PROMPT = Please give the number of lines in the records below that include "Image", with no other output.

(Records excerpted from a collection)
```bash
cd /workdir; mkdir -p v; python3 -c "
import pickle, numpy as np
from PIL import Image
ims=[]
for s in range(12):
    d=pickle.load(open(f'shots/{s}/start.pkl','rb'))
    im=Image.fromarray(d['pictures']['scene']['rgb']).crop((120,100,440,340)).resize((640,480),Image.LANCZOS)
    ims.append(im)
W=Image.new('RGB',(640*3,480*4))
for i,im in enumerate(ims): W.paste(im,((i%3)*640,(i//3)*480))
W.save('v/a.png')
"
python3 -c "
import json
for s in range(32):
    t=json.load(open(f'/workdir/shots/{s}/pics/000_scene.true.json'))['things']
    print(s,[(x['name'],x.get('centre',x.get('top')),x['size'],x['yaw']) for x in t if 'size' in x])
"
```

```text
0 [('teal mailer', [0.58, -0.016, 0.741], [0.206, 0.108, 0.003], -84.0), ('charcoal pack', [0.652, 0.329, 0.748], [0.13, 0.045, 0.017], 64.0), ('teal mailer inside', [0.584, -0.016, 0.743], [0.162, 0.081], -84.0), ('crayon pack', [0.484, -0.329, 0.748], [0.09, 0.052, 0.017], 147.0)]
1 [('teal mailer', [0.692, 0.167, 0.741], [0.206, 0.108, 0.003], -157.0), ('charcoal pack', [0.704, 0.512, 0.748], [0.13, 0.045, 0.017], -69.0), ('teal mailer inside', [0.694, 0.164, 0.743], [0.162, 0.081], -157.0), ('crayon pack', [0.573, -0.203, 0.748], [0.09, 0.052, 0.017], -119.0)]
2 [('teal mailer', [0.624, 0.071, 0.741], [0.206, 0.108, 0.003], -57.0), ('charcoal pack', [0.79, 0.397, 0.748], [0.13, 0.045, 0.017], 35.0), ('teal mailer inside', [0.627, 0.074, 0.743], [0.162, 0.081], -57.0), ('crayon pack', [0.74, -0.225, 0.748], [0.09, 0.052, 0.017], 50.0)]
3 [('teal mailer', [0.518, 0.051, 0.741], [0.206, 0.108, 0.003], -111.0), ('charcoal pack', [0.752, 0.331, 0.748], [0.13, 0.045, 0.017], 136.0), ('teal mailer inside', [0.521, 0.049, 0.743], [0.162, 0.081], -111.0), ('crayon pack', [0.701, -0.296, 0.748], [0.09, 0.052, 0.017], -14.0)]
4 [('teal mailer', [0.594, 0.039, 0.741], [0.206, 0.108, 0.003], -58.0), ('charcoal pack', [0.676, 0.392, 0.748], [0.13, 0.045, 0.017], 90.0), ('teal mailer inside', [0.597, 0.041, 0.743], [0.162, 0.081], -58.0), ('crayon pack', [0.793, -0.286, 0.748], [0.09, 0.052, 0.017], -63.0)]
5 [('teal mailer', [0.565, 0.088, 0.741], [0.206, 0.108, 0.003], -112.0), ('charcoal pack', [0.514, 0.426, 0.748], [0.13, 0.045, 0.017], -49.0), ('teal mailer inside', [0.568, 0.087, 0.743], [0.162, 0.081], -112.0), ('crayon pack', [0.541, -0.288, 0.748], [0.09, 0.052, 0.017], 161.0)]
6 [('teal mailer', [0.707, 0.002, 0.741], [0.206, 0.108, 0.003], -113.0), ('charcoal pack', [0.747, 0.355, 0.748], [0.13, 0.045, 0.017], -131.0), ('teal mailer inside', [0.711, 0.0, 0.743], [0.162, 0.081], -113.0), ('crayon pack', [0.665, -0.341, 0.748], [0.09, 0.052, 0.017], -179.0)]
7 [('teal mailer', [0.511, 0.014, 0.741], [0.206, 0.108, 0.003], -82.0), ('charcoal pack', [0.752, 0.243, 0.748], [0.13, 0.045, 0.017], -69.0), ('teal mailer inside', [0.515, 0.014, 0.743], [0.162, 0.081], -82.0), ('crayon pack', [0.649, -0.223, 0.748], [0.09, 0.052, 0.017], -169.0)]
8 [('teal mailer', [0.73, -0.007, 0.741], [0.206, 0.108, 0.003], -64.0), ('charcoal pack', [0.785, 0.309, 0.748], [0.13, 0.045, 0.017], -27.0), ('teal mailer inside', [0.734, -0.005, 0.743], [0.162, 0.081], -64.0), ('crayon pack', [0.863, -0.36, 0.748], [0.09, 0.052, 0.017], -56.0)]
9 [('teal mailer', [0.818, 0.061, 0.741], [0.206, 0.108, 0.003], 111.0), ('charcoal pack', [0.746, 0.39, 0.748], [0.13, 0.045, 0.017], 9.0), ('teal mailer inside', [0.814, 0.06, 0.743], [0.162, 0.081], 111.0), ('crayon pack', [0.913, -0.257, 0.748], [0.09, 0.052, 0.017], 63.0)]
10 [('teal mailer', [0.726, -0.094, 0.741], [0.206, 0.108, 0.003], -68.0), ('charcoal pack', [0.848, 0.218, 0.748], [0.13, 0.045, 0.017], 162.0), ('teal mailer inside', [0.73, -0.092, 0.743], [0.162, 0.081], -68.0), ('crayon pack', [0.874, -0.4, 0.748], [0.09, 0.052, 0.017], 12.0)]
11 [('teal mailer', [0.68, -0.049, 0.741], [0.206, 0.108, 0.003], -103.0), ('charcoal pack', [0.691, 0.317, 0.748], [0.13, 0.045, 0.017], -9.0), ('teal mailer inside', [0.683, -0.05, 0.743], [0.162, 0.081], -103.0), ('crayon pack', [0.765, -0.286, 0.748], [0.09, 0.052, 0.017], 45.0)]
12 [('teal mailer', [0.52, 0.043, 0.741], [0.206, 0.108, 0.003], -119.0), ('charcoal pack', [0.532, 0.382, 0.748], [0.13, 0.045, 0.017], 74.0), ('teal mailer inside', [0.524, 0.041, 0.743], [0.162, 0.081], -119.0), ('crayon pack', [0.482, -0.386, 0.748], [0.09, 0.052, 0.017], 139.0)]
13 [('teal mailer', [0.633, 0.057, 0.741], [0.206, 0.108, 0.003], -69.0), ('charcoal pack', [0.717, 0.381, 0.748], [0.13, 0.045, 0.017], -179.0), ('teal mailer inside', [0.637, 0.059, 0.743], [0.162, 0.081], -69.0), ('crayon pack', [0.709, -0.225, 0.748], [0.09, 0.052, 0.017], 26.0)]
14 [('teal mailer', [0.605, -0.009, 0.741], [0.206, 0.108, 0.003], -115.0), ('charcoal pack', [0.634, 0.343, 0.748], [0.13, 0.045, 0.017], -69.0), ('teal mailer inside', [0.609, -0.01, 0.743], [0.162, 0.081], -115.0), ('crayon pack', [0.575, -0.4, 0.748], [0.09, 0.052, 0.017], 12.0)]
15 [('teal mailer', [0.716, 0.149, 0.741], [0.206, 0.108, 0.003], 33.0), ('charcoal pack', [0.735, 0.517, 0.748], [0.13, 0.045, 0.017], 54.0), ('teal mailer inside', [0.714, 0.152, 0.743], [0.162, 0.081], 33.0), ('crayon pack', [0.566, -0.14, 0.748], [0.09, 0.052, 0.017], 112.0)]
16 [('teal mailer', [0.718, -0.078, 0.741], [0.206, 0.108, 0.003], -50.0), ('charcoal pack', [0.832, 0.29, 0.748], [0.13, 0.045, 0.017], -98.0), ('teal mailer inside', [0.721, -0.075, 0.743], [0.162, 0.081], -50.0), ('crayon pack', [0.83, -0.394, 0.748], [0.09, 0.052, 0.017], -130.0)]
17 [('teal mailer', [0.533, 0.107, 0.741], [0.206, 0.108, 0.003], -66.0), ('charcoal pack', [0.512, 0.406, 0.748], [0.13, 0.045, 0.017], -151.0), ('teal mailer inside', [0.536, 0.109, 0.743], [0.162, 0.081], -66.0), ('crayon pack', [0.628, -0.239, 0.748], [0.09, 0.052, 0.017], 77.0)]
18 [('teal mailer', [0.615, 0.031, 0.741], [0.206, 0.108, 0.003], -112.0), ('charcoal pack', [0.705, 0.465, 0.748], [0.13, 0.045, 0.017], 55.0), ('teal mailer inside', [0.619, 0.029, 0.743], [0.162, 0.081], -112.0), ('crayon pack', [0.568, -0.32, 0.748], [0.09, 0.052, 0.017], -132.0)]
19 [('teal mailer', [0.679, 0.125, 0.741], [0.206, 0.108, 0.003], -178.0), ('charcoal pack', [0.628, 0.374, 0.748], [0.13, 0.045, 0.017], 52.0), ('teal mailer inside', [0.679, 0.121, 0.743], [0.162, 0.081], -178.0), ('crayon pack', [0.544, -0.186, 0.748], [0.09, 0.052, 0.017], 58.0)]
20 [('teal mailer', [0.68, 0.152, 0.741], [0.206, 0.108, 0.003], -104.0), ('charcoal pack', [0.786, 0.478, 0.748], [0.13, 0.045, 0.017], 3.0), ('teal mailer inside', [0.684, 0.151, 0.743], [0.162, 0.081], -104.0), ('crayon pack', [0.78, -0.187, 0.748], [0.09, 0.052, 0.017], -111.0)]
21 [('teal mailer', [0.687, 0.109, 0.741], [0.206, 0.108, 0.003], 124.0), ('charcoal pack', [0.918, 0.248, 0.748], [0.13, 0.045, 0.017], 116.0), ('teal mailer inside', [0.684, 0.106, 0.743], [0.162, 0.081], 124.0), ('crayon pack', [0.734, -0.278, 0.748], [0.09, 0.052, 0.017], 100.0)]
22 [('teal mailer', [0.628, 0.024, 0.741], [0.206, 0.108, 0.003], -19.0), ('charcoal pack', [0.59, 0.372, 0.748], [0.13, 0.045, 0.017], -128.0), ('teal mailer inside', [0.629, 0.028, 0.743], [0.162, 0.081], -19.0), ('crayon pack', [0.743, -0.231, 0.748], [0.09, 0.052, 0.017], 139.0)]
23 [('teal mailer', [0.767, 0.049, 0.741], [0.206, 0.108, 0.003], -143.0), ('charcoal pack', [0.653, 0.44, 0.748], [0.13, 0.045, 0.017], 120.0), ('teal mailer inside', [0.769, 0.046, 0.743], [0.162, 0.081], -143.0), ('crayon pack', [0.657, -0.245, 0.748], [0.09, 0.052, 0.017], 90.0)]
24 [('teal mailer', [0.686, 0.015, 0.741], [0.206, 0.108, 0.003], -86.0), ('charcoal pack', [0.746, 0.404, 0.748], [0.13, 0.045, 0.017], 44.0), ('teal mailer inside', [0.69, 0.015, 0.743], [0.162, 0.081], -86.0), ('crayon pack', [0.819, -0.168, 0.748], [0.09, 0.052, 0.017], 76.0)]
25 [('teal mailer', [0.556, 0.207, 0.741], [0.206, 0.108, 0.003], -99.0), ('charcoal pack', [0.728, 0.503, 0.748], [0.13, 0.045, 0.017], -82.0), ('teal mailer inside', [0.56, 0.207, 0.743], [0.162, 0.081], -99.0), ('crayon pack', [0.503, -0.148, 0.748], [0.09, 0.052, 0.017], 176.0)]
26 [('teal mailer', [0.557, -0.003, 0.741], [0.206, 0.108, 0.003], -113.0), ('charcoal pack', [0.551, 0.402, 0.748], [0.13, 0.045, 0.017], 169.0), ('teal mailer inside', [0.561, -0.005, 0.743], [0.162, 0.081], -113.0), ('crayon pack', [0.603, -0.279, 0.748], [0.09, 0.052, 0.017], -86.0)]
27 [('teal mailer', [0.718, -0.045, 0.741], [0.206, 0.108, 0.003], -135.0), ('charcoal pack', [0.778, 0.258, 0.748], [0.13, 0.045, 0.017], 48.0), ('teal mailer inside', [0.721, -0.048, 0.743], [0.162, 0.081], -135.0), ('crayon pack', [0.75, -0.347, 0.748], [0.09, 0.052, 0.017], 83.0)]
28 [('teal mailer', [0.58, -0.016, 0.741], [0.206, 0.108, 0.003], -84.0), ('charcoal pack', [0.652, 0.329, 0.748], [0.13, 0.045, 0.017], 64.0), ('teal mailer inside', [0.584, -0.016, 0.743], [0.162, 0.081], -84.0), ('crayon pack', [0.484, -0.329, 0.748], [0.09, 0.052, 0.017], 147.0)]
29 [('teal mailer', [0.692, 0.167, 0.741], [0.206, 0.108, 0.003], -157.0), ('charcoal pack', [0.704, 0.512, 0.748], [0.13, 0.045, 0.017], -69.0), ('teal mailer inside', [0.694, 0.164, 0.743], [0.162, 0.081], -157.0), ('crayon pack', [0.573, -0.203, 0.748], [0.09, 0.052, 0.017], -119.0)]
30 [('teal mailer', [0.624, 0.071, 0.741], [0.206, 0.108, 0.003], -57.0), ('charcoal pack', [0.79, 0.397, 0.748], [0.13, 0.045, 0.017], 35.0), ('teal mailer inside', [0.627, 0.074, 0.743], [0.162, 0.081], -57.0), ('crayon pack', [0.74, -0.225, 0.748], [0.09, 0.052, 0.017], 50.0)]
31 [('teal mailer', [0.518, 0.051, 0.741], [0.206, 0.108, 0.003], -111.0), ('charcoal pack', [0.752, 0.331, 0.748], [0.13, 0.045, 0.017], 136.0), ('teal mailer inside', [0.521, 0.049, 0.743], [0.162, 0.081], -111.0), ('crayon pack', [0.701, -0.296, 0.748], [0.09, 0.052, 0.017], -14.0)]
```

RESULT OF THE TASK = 3